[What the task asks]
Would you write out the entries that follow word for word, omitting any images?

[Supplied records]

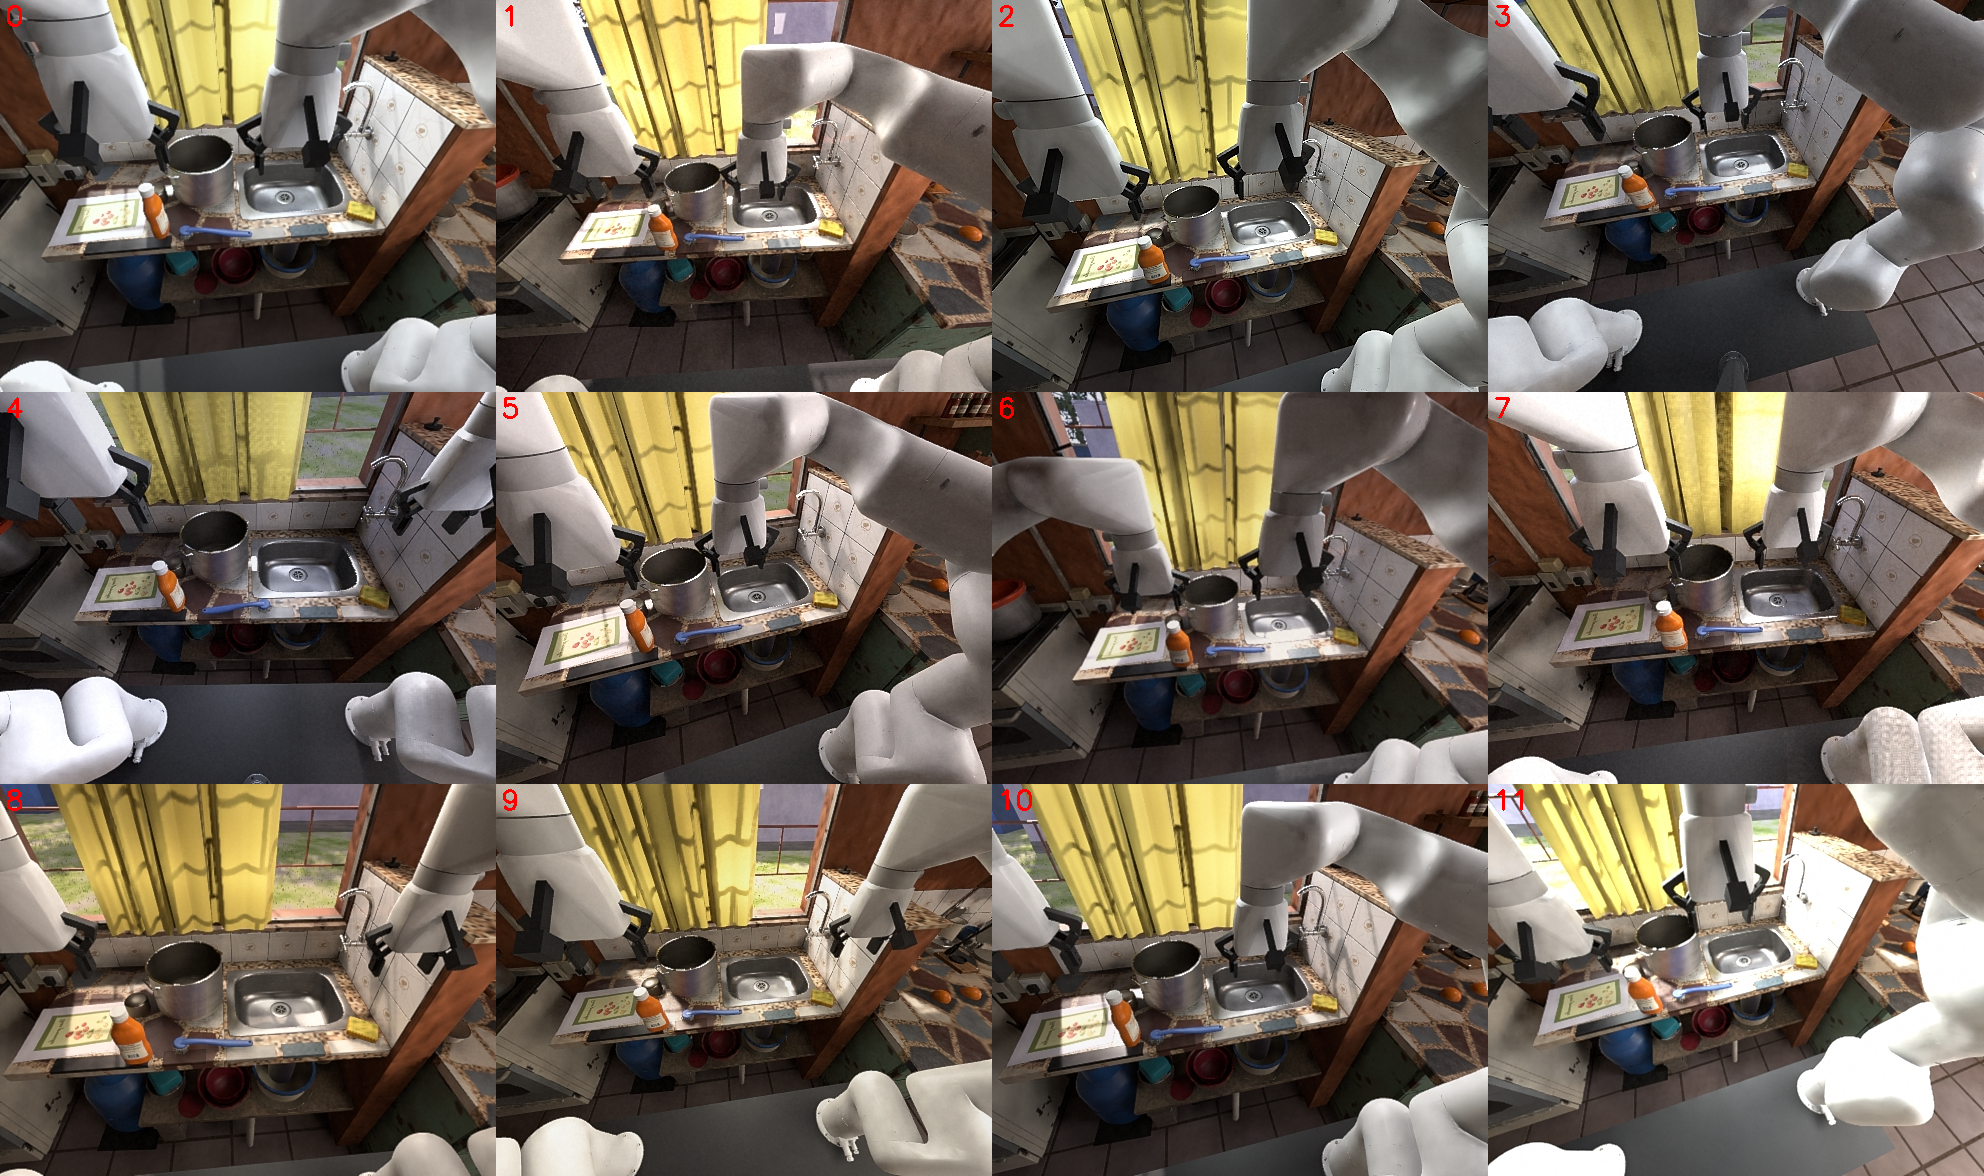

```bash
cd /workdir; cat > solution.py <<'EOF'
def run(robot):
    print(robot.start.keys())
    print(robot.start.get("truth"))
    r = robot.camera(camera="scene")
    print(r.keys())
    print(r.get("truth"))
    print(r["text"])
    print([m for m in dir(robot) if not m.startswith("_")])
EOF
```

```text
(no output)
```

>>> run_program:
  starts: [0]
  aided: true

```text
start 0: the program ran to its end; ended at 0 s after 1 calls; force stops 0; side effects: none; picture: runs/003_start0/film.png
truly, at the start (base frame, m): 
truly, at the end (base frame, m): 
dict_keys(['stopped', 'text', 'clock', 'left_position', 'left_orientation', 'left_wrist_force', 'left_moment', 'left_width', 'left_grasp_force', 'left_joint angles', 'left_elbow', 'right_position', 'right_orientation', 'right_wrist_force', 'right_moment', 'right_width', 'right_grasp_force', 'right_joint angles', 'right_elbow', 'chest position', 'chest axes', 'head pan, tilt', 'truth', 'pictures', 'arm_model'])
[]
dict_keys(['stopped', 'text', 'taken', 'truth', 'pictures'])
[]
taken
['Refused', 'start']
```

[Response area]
```bash
cd /workdir; cat > solution.py <<'EOF'
def run(robot):
    print(robot.start.keys())
    print(robot.start.get("truth"))
    r = robot.camera(camera="scene")
    print(r.keys())
    print(r.get("truth"))
    print(r["text"])
    print([m for m in dir(robot) if not m.startswith("_")])
EOF
```

```text
(no output)
```

>>> run_program:
  starts: [0]
  aided: true

```text
start 0: the program ran to its end; ended at 0 s after 1 calls; force stops 0; side effects: none; picture: runs/003_start0/film.png
truly, at the start (base frame, m): 
truly, at the end (base frame, m): 
dict_keys(['stopped', 'text', 'clock', 'left_position', 'left_orientation', 'left_wrist_force', 'left_moment', 'left_width', 'left_grasp_force', 'left_joint angles', 'left_elbow', 'right_position', 'right_orientation', 'right_wrist_force', 'right_moment', 'right_width', 'right_grasp_force', 'right_joint angles', 'right_elbow', 'chest position', 'chest axes', 'head pan, tilt', 'truth', 'pictures', 'arm_model'])
[]
dict_keys(['stopped', 'text', 'taken', 'truth', 'pictures'])
[]
taken
['Refused', 'start']
```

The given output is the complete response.